В 1652 году Дежнев спустился к устью Анадыря и нашел там остров со множеством моржей, где и запасся моржевым зубом. После этого он плавал по
берегам
Олюторовскаго
моря и послал в 1654 году в Якутск подробную отписку о
своем
походе.
Таковы были
подвиги
Дежнева, по мнению его перваго историка Миллера. То же самое думают вместе с Миллером и иные историки, как напр. Фишер, Соловьев, Андриевич и др. Если это так, то Дежневу действительно принадлежит великая честь открытия пролива, соединяющаго Ледовитый океан с Тихим, который в таком случае совершенно неправильно называется Беринговым: его, по всей справедливости, следовало - бы назвать Дежневским.

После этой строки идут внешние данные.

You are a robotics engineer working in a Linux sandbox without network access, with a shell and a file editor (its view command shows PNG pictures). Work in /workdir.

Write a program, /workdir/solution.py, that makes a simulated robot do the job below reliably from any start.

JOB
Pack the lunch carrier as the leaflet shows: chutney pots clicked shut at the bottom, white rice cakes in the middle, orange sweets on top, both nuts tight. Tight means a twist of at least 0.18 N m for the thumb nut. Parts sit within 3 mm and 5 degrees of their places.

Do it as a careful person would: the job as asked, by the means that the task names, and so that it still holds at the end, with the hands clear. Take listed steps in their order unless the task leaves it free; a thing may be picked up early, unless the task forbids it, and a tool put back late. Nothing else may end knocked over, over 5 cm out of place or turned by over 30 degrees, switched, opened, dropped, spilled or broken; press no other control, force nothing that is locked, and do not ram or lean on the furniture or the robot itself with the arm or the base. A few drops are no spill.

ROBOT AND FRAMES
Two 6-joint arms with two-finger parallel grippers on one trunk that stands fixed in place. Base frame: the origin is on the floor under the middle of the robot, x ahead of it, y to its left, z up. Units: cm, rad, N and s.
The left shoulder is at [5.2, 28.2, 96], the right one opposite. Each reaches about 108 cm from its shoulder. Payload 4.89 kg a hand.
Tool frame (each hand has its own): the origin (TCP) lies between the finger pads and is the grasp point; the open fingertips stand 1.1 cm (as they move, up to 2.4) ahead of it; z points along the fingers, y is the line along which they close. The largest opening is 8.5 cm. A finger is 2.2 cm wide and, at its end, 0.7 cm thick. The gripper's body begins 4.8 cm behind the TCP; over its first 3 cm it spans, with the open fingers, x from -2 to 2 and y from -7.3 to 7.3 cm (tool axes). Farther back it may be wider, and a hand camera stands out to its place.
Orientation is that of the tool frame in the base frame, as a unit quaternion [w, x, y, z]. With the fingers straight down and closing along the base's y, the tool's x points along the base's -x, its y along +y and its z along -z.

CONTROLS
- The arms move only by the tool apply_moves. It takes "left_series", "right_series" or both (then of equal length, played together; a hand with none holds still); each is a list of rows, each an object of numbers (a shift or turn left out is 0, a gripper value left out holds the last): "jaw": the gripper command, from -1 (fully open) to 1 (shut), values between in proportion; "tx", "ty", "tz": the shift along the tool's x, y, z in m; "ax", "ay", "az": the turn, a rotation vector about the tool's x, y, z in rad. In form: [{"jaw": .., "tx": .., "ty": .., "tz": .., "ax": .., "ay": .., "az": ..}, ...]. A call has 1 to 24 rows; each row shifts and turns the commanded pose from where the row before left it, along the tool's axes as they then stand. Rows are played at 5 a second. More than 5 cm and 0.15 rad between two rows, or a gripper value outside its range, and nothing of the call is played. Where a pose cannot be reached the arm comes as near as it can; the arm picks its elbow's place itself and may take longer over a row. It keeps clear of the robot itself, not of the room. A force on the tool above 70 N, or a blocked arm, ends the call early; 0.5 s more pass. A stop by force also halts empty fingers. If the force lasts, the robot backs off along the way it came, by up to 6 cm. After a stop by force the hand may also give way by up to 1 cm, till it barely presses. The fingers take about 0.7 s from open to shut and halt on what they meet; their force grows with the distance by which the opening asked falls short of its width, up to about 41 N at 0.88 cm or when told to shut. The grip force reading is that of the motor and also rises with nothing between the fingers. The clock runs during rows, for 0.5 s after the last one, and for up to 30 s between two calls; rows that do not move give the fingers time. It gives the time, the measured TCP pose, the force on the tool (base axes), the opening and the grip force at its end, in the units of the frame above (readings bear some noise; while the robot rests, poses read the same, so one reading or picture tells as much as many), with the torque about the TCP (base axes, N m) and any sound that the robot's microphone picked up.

Впрочем не все историки разделяют мнение Миллера. Особенно суровый приговор Дежневу мы находим у Словцова, который называет его Миллеровским «выведенцем» и говорит, что ему «немудрено было в отписках бахвалить с дерзостью»
34).
Точно также открытие Дежневым морского прохода между Азией и Америкой отрицал в XVIII веке англичанин Борней 35). Впрочем, в противовес им можно поставить мнения Ломоносова, Крашенинникова 36), Берха37), Врангеля 38) и других, вполне согласных с Миллером. Наконец последнее исследование г. Оглоблина вывело, повидимому, этот вопрос из области сомнений и решило
его
окончательно в положительном смысле.
Как - бы то ни было, но, принимая во внимание, что Дежнев дошел до устья Анадыра, а Стадухин — до Пенжинской губы, надо придти к тому заключению, что Якутское воеводство покорило к половине XVII столетия,
т. е. к началу царствования Алексея Михайловича, русской власти всю северо-восточную Азию, кроме Камчатки.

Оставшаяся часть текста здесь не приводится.